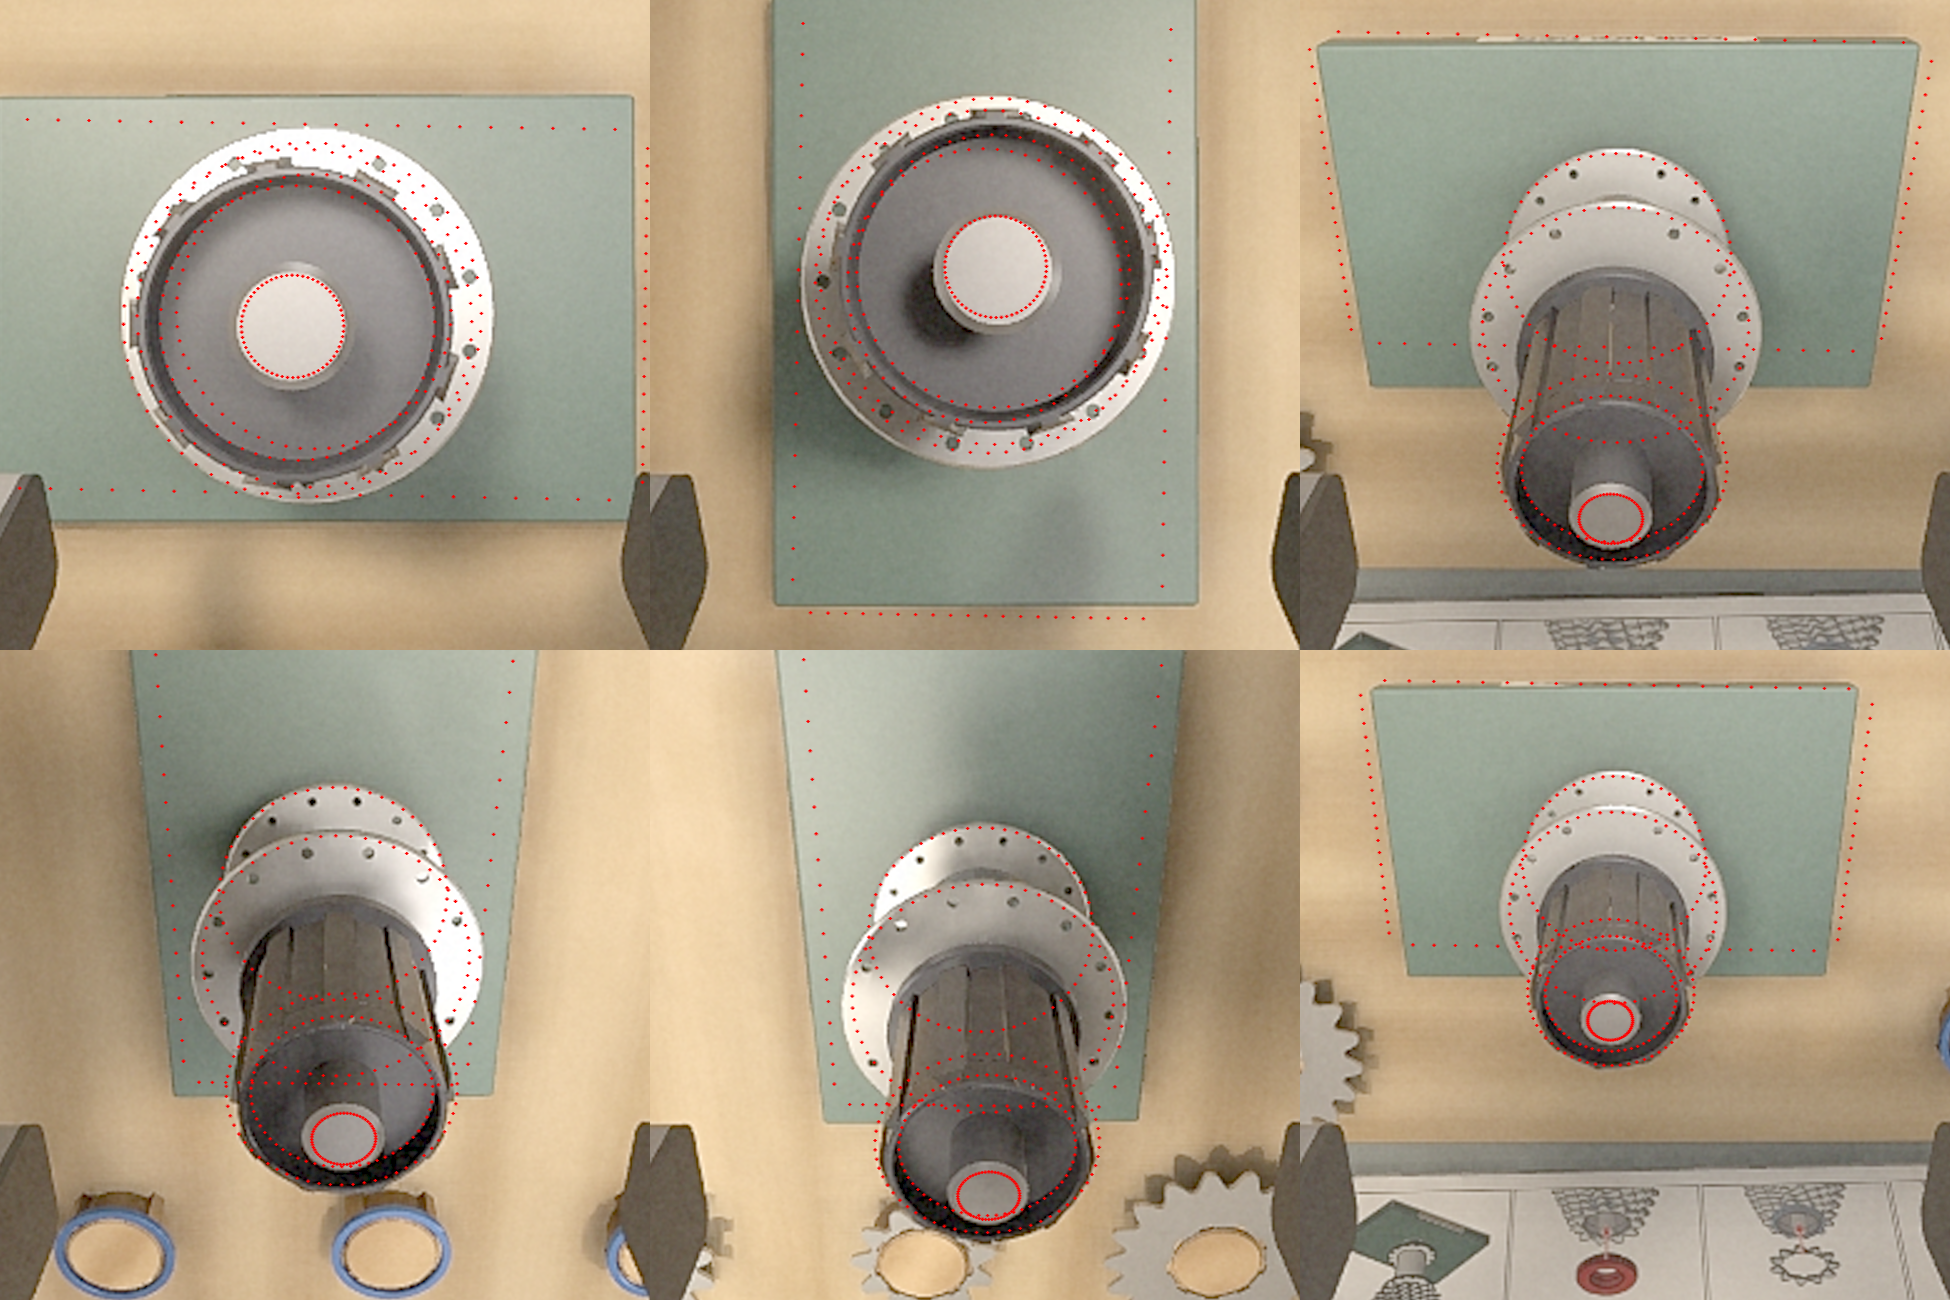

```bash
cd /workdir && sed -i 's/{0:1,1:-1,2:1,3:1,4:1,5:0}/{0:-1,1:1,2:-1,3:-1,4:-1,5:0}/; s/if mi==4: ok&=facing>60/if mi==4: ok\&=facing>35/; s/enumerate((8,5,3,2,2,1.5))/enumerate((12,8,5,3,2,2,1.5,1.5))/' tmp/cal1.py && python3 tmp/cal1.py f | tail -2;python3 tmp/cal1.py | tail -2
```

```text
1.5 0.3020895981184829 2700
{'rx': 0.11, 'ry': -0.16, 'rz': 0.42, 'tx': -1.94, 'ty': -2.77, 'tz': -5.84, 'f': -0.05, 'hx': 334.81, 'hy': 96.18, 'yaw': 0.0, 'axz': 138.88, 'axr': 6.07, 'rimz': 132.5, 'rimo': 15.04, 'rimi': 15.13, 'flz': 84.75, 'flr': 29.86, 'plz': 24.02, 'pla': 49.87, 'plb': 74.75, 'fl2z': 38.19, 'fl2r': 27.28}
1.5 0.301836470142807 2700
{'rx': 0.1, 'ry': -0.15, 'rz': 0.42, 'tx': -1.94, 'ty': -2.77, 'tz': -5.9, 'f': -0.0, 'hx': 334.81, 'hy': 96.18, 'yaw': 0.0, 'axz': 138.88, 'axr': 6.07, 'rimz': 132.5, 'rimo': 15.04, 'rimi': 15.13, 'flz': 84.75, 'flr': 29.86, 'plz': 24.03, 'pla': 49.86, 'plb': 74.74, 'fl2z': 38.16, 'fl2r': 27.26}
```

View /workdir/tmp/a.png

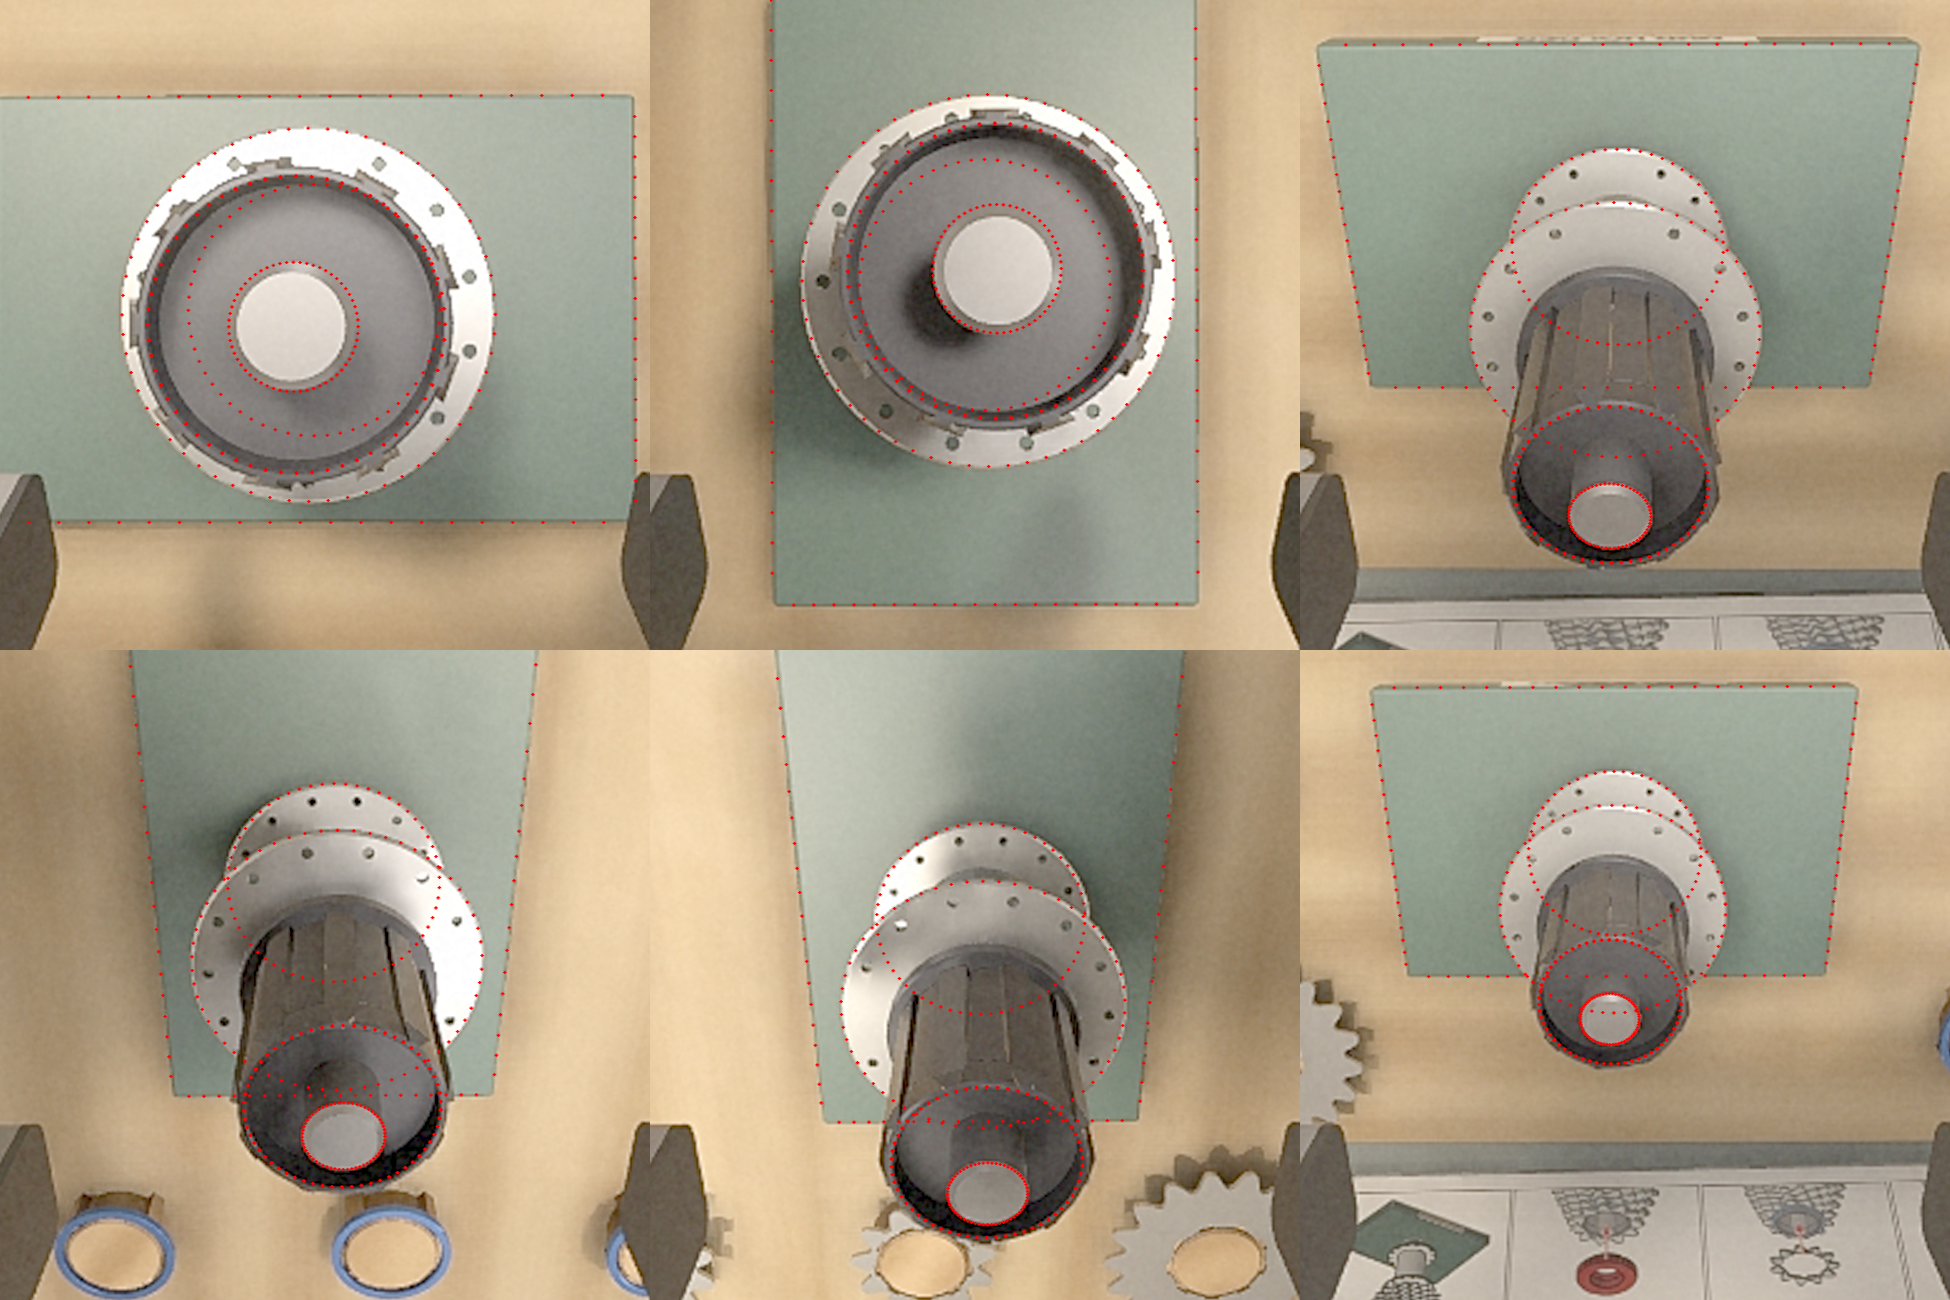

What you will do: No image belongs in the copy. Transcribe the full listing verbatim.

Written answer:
```bash
cd /workdir && sed -i 's/{0:1,1:-1,2:1,3:1,4:1,5:0}/{0:-1,1:1,2:-1,3:-1,4:-1,5:0}/; s/if mi==4: ok&=facing>60/if mi==4: ok\&=facing>35/; s/enumerate((8,5,3,2,2,1.5))/enumerate((12,8,5,3,2,2,1.5,1.5))/' tmp/cal1.py && python3 tmp/cal1.py f | tail -2;python3 tmp/cal1.py | tail -2
```

```text
1.5 0.3020895981184829 2700
{'rx': 0.11, 'ry': -0.16, 'rz': 0.42, 'tx': -1.94, 'ty': -2.77, 'tz': -5.84, 'f': -0.05, 'hx': 334.81, 'hy': 96.18, 'yaw': 0.0, 'axz': 138.88, 'axr': 6.07, 'rimz': 132.5, 'rimo': 15.04, 'rimi': 15.13, 'flz': 84.75, 'flr': 29.86, 'plz': 24.02, 'pla': 49.87, 'plb': 74.75, 'fl2z': 38.19, 'fl2r': 27.28}
1.5 0.301836470142807 2700
{'rx': 0.1, 'ry': -0.15, 'rz': 0.42, 'tx': -1.94, 'ty': -2.77, 'tz': -5.9, 'f': -0.0, 'hx': 334.81, 'hy': 96.18, 'yaw': 0.0, 'axz': 138.88, 'axr': 6.07, 'rimz': 132.5, 'rimo': 15.04, 'rimi': 15.13, 'flz': 84.75, 'flr': 29.86, 'plz': 24.03, 'pla': 49.86, 'plb': 74.74, 'fl2z': 38.16, 'fl2r': 27.26}
```

View /workdir/tmp/a.png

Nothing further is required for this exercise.